Ordered that the judgment is reversed insofar as appealed from, on the law, and a new trial is granted to the appellants, with costs to abide the event.
The doctrines of "responsible intermediary” and "knowledgeable user” are similar in that they may be applied to relieve a manufacturer of liability. The responsible intermediary doctrine has been applied in New York in cases involving prescription drugs to relieve a drug manufacturer of liability on the theory of a failure to warn the ultimate user of the dangers of the product because a prescribing physician generally is knowledgeable of the dangers of the product and is capable of passing the knowledge on to the ultimate user, i.e., the patient (see, Wolfgruber v Upjohn Co., 72 AD2d 59, affd 52 NY2d 768).
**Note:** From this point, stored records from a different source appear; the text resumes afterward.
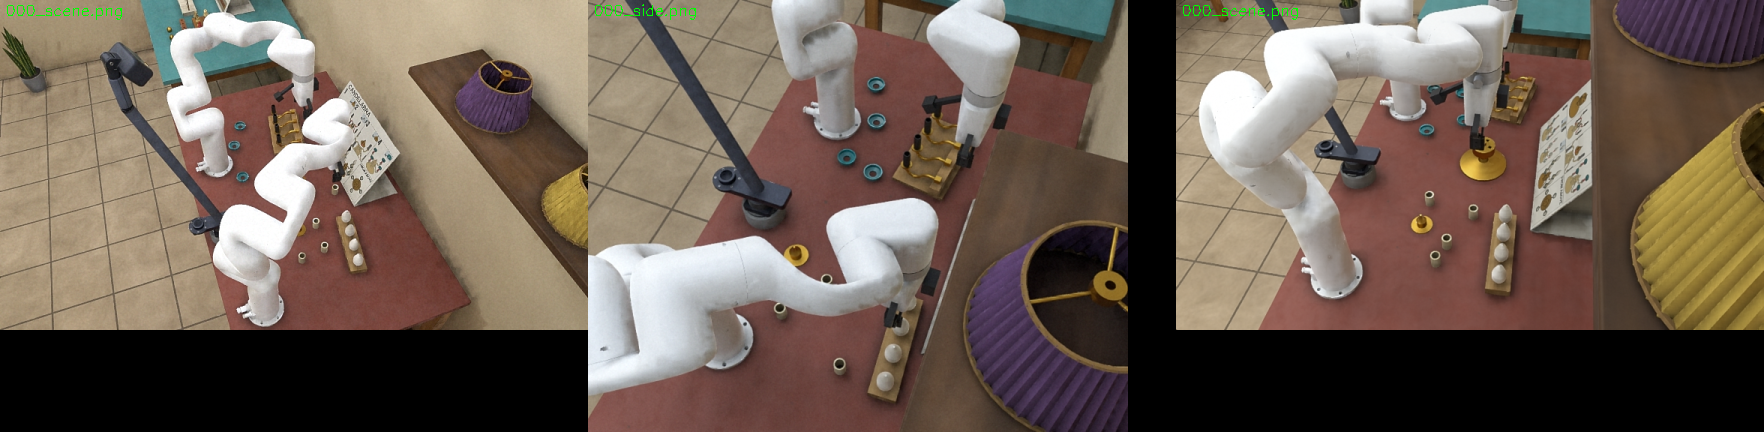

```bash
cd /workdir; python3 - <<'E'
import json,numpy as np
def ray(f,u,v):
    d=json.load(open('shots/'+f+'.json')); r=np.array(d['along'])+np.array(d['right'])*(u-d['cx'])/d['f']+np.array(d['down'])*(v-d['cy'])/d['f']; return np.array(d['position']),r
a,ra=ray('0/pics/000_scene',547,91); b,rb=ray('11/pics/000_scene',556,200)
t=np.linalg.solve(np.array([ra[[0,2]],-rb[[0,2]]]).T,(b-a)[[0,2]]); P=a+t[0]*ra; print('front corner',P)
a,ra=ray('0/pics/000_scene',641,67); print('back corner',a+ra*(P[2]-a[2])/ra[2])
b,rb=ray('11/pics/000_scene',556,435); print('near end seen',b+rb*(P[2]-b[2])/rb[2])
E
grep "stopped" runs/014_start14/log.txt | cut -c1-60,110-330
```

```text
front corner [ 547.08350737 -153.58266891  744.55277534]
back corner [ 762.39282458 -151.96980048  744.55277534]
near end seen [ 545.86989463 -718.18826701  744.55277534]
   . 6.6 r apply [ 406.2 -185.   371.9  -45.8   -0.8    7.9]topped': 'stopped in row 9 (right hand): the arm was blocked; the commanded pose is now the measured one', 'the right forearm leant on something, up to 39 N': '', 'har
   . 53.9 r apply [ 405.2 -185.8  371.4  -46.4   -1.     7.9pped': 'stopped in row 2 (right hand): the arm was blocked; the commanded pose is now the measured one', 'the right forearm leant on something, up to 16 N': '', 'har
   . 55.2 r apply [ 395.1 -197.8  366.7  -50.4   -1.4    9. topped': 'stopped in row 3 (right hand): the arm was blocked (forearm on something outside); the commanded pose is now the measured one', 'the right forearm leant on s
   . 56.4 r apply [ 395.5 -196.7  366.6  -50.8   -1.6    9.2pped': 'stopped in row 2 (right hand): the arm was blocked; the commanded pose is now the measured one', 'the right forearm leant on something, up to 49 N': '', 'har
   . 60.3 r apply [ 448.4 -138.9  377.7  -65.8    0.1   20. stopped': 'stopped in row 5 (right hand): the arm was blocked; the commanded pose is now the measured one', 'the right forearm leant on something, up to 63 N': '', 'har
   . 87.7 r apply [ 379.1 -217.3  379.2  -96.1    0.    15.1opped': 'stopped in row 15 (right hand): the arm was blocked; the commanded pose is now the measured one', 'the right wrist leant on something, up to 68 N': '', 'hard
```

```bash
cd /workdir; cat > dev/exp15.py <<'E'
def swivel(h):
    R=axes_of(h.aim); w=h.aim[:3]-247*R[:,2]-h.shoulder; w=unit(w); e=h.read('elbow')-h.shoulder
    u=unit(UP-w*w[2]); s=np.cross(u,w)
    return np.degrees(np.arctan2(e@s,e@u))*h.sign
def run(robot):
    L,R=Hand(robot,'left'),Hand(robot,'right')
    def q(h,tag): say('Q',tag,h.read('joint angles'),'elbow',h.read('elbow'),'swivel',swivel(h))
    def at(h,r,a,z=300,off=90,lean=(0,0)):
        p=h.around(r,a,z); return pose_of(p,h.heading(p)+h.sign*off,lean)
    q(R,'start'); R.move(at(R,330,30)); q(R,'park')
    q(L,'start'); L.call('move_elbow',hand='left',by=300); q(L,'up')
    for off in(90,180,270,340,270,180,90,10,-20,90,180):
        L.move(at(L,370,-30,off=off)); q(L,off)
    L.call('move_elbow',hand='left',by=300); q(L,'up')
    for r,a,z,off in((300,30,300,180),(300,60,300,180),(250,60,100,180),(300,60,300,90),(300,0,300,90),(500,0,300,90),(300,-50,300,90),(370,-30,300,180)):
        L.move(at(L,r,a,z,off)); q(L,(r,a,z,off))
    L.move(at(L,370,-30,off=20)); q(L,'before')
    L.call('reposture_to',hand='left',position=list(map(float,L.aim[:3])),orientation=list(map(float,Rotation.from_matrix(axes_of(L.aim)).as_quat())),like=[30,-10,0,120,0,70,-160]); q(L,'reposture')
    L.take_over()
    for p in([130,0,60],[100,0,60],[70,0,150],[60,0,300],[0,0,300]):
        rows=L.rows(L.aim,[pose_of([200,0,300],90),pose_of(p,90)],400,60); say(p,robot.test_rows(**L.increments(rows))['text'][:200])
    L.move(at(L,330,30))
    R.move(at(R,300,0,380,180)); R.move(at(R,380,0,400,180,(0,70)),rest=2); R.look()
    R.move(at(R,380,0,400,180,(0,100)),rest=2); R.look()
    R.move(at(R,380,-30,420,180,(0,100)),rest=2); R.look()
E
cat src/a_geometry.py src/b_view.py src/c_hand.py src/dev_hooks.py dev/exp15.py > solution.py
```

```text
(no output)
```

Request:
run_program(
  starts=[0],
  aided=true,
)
Thus, the physician stands as the "responsible intermediary” between the manufacturer and the patient, and once the manufacturer is found to have provided adequate warnings to physicians, it cannot be held liable to the patient on a failure to warn theory. Upon the defendants’ motion for summary judgment in this case, the trial court refused to extend the responsible intermediary doctrine to bulk suppliers of chemical substances (see, Billsborrow v Dow Chem., 139 Misc 2d 488, 492; cf., Rivers v AT&T Technologies, 147 Misc 2d 366, 372). In the framework in which this appeal is presented, we do not address whether a bulk supplier of chemicals may be considered a "responsible intermediary”. The "knowledgeable user” doctrine is a related concept which relieves a manufacturer of liability on a failure to warn theory where the purchaser or user knows or has reason to know of the dangerous propensities of the product independent of the information supplied to him by the manufacturer or distributor (see, e.g., Rosebrock v General Elec. Co., 236 NY 227; Goodbar v Whitehead Bros., 591 F Supp 552, affd sub nom. Beale v Hardy, 769 F2d 213 [4th Cir 1985]; but see, Howard Stores Corp. v Pope, 1 NY2d 110; see generally, Annotation, Failure to Warn as Basis of Liability Under Doctrine of Strict Liability in Tort, 53 ALR3d 239 [1973]).